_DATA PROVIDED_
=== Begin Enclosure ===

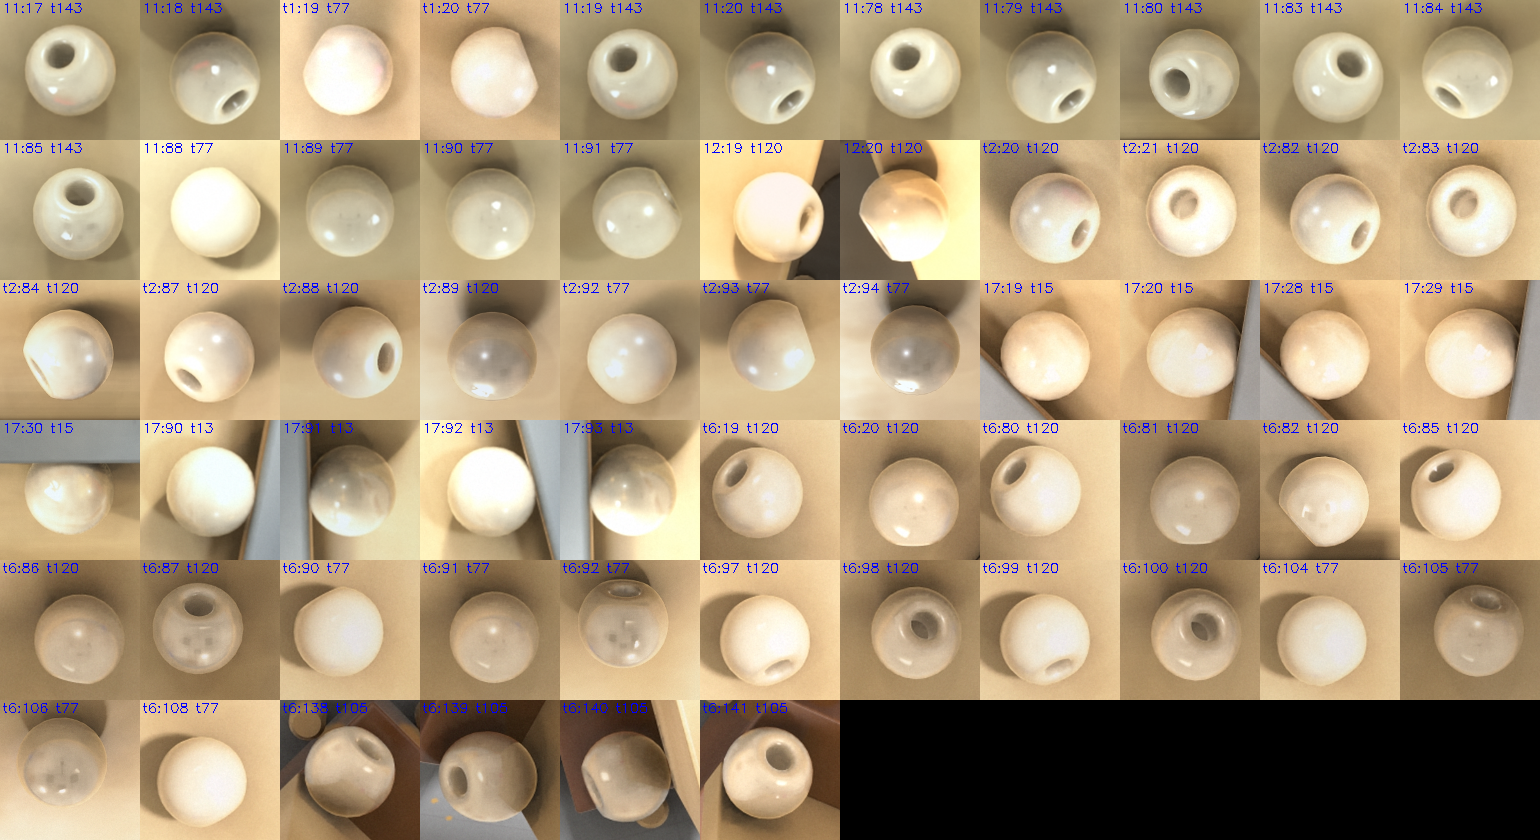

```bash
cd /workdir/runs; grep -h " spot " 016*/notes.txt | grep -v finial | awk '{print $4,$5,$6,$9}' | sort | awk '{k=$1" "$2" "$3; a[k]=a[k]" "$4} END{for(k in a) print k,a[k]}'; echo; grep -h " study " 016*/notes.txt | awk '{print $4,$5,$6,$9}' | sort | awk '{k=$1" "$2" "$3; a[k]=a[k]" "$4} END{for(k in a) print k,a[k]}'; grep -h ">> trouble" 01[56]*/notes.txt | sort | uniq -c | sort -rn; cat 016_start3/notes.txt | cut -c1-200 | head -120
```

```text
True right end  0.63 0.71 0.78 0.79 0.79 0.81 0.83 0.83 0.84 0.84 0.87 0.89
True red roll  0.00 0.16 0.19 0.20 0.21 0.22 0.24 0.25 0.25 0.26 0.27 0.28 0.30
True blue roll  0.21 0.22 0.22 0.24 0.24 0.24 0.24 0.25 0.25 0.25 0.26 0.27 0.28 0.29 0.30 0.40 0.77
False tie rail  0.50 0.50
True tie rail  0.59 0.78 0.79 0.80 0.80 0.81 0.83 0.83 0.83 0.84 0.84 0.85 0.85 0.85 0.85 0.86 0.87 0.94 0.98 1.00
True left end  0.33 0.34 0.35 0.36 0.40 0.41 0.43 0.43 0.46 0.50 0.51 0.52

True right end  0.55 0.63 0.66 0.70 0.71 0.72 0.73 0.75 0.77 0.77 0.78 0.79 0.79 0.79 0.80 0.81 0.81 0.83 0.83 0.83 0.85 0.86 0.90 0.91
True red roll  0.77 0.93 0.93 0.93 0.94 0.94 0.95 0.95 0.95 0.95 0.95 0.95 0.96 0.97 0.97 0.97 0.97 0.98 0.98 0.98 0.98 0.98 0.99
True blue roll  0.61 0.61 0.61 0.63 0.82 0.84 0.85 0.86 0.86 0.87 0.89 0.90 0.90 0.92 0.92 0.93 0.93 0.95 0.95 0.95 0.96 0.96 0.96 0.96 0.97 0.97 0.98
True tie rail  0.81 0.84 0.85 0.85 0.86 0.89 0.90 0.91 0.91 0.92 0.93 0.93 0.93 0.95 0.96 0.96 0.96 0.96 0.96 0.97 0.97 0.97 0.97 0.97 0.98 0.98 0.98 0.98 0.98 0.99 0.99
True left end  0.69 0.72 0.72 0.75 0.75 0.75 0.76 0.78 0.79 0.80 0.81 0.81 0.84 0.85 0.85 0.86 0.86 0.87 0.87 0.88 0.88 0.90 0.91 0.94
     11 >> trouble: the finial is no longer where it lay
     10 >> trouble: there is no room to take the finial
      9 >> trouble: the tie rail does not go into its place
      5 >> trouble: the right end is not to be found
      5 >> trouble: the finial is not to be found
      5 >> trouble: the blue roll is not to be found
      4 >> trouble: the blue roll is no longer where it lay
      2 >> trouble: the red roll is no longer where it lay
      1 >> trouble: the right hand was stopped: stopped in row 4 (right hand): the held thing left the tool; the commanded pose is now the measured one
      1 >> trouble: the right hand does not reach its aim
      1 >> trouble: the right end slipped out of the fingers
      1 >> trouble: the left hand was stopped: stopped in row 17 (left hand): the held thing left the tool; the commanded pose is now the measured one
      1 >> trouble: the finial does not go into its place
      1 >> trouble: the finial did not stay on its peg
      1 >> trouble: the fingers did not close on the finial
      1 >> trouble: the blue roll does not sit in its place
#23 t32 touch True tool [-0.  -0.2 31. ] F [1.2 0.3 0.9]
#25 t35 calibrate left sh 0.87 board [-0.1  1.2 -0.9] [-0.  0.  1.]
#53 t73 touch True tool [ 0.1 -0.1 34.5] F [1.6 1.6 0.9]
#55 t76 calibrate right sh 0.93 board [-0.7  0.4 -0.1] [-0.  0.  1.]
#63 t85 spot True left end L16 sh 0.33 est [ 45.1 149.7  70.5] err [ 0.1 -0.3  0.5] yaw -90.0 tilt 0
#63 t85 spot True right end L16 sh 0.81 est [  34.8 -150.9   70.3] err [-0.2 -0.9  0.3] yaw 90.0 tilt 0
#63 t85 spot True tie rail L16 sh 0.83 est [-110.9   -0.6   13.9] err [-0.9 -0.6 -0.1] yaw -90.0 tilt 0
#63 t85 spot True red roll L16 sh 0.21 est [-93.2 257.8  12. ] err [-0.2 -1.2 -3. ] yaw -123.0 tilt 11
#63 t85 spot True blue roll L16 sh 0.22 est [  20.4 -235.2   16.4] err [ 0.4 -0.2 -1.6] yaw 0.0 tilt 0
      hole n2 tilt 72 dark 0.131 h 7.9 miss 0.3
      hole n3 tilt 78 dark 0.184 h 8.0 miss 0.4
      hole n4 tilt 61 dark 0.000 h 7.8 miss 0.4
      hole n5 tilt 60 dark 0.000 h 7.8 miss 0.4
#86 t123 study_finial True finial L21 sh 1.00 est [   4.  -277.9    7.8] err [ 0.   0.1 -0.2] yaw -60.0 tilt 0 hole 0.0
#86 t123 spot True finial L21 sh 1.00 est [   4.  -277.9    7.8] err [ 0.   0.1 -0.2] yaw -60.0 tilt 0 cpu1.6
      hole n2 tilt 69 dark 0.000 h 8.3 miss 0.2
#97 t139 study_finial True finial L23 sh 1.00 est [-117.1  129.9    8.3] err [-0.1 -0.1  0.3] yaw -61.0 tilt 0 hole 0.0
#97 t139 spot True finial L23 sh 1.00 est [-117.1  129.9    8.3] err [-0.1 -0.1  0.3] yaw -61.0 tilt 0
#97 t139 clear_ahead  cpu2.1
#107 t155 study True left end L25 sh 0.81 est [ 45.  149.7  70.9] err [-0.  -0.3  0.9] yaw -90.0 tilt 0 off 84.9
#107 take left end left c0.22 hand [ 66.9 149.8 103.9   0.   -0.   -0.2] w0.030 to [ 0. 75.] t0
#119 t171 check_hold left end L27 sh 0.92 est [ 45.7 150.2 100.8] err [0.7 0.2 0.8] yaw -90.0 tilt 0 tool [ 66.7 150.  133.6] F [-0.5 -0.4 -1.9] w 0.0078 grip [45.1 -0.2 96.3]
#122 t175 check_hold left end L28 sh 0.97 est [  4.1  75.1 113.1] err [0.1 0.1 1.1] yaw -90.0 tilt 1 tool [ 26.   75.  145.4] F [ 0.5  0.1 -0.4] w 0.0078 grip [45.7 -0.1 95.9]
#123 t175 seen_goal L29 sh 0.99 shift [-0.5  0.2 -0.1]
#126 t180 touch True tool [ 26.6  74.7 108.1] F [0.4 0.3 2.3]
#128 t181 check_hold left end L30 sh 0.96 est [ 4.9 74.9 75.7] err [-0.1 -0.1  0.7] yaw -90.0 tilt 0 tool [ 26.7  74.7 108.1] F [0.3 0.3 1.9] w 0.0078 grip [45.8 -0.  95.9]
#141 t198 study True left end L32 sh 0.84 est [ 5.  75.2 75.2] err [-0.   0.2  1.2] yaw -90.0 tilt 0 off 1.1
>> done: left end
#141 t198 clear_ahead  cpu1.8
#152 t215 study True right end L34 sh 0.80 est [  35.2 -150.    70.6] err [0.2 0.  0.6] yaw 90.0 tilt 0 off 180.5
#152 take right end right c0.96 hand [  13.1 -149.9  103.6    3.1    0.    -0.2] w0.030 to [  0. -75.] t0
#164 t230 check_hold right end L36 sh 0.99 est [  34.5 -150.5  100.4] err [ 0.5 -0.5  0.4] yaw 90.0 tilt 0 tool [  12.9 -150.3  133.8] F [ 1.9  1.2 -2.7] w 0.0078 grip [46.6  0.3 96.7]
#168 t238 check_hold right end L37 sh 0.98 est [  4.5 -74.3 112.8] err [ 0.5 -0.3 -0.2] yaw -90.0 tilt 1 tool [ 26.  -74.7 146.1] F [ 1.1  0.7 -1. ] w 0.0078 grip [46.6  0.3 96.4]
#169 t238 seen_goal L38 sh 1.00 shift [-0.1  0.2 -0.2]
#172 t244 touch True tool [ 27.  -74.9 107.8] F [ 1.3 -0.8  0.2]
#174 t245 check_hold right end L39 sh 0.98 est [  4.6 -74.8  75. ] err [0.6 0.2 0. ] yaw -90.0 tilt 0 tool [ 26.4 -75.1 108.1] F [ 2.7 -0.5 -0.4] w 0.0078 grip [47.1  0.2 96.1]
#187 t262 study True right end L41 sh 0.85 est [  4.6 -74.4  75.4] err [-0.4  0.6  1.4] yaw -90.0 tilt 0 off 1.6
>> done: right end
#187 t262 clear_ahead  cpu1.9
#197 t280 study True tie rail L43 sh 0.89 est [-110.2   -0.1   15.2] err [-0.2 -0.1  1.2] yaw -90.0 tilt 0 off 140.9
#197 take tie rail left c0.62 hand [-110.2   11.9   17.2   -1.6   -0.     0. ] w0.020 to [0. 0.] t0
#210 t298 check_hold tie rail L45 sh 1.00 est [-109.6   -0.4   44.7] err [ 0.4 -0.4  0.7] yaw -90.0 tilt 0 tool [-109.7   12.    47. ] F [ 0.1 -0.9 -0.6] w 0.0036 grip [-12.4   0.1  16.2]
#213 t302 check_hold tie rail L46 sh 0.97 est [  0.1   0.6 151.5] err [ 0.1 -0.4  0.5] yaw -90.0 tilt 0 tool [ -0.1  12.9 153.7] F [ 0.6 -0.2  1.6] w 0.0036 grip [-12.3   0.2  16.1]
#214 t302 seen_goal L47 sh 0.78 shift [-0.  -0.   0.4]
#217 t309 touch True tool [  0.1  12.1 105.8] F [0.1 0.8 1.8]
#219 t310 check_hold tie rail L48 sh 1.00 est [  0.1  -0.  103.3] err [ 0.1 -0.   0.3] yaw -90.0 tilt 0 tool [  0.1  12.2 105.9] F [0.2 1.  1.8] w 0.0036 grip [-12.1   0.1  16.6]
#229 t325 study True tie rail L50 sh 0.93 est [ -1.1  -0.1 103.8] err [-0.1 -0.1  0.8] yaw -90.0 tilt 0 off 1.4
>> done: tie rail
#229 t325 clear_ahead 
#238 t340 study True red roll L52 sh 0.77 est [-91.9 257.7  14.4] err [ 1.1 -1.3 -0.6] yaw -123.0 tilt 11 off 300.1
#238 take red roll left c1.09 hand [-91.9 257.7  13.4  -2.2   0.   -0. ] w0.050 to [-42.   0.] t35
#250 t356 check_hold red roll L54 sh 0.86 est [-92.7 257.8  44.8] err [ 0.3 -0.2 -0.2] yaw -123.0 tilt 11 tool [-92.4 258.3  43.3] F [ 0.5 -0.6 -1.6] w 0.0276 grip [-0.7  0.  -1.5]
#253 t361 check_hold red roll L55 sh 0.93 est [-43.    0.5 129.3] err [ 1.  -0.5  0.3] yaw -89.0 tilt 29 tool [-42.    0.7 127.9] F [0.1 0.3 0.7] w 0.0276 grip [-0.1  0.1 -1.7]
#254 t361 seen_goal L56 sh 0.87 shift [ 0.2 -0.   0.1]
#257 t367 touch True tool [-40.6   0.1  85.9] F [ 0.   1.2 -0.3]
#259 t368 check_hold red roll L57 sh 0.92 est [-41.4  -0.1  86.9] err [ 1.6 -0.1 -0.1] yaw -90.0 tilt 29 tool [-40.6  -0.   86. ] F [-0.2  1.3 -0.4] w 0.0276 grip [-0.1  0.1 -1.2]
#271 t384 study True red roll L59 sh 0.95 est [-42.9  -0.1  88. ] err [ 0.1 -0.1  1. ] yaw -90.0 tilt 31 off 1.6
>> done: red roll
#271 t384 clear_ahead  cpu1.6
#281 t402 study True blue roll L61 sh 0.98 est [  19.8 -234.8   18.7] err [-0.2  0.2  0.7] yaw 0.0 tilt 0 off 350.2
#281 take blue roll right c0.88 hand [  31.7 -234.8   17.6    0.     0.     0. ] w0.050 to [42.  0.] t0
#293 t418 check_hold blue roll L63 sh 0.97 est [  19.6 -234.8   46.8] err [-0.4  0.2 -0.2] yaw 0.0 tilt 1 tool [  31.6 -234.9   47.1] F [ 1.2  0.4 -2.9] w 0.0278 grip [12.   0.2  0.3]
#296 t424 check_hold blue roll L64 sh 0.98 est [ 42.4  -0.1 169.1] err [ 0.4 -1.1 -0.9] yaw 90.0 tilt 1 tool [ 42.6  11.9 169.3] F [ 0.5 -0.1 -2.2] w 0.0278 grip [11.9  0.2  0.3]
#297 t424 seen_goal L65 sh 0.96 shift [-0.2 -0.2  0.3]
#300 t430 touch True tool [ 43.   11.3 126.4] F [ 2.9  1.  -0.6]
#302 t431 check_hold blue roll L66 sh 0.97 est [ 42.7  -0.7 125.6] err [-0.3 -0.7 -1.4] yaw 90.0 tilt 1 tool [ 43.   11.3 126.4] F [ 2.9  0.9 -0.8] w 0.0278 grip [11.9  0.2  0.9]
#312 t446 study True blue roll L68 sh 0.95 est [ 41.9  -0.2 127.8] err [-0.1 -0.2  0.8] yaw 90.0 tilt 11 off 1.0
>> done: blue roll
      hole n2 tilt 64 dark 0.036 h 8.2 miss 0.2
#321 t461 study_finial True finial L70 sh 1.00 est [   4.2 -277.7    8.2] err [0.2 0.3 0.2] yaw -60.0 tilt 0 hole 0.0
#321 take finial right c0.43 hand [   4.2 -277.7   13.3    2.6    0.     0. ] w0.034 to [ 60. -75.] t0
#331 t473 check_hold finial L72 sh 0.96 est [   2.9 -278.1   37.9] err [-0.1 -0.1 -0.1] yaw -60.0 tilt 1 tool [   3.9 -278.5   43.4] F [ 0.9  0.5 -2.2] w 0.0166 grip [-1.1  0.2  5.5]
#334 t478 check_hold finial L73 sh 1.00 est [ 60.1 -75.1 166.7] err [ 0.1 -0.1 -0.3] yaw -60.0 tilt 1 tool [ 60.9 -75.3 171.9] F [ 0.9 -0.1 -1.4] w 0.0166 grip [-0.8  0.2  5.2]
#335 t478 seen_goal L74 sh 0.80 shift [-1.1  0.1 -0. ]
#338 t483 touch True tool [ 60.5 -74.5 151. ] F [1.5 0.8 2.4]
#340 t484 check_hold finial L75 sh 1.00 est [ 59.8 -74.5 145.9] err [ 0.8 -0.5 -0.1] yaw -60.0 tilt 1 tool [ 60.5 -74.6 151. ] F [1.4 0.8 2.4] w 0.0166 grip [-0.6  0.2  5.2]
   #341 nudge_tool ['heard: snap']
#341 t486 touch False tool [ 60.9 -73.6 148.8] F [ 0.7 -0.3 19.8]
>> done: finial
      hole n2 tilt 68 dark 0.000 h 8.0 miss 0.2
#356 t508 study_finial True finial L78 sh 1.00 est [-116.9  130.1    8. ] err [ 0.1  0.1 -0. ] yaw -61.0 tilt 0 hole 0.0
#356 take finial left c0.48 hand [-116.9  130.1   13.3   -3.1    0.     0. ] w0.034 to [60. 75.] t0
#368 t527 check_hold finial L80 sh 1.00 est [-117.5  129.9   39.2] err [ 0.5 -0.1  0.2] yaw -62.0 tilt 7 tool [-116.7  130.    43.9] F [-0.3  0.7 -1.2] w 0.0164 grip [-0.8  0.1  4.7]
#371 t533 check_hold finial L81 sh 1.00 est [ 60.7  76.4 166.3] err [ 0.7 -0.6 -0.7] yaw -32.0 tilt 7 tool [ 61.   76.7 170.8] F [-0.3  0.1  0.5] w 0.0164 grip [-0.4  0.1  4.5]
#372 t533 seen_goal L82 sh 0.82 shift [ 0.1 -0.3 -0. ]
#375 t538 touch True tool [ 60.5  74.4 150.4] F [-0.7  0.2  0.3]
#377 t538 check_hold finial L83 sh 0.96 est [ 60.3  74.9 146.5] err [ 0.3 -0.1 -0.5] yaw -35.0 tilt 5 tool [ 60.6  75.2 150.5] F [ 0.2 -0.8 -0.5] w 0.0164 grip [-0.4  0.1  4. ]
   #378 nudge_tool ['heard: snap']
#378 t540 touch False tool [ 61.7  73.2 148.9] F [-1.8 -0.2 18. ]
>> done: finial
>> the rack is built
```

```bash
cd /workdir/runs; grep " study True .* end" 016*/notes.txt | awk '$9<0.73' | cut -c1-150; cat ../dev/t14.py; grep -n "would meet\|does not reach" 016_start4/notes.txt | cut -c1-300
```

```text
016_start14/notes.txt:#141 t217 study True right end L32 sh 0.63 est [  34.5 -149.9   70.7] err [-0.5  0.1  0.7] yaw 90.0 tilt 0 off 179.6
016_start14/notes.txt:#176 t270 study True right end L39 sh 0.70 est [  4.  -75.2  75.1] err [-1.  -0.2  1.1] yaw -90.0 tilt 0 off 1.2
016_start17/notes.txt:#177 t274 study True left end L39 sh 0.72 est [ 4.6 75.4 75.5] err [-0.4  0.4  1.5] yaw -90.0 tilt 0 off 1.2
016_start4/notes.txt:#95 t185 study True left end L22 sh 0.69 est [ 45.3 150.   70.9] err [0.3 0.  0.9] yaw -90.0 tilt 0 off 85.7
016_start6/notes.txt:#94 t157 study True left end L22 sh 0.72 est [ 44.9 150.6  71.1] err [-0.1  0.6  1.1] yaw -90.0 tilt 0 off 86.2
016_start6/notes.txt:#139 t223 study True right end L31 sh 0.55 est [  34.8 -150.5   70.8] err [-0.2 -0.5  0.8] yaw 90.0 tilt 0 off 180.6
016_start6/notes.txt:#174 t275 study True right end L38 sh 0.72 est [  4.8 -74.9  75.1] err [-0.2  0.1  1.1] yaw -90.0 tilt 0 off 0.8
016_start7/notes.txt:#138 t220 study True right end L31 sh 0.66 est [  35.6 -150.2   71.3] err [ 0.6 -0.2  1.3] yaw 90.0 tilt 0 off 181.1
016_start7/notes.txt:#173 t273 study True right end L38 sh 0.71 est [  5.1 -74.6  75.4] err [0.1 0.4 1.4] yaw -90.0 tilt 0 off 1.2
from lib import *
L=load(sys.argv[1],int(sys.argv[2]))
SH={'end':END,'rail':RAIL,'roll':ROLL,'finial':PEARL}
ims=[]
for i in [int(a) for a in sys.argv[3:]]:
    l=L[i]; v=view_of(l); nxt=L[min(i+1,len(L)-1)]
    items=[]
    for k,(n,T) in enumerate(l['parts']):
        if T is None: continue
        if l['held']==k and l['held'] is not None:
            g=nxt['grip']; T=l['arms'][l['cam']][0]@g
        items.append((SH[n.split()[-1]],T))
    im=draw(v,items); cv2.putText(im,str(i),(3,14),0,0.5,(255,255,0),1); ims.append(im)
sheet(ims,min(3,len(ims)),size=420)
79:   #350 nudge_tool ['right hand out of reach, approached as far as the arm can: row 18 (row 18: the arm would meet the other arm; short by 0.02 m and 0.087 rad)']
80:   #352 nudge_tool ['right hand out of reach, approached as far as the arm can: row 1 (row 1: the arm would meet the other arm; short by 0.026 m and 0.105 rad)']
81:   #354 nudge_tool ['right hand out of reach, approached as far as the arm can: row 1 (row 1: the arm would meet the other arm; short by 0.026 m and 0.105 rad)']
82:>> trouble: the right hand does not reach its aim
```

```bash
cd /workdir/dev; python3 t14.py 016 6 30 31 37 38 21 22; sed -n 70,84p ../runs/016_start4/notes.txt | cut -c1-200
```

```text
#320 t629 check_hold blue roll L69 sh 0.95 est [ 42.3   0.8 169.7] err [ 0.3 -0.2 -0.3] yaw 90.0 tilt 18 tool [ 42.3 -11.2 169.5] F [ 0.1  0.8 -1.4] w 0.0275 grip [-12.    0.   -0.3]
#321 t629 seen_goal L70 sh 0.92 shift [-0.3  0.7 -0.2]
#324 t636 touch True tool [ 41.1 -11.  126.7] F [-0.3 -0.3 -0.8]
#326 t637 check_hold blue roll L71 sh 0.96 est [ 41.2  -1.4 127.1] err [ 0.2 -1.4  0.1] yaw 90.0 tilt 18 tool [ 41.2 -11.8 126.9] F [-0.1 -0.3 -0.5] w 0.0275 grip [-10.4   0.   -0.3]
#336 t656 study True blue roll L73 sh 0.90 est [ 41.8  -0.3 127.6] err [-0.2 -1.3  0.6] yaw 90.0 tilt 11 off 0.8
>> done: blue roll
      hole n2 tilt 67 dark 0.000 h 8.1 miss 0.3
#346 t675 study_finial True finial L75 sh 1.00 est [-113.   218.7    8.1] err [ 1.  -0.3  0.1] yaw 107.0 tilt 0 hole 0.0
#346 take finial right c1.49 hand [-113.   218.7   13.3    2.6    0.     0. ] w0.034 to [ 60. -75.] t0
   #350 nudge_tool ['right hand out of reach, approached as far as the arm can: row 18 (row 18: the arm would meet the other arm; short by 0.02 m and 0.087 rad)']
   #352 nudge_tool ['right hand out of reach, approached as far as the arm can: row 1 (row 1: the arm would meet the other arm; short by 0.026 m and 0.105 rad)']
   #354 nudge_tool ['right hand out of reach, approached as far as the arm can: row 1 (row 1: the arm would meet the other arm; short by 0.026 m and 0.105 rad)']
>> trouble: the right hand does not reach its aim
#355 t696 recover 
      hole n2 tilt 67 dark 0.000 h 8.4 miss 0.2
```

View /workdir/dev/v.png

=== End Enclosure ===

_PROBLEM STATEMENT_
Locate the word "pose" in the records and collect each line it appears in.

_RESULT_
      1 >> trouble: the right hand was stopped: stopped in row 4 (right hand): the held thing left the tool; the commanded pose is now the measured one
      1 >> trouble: the left hand was stopped: stopped in row 17 (left hand): the held thing left the tool; the commanded pose is now the measured one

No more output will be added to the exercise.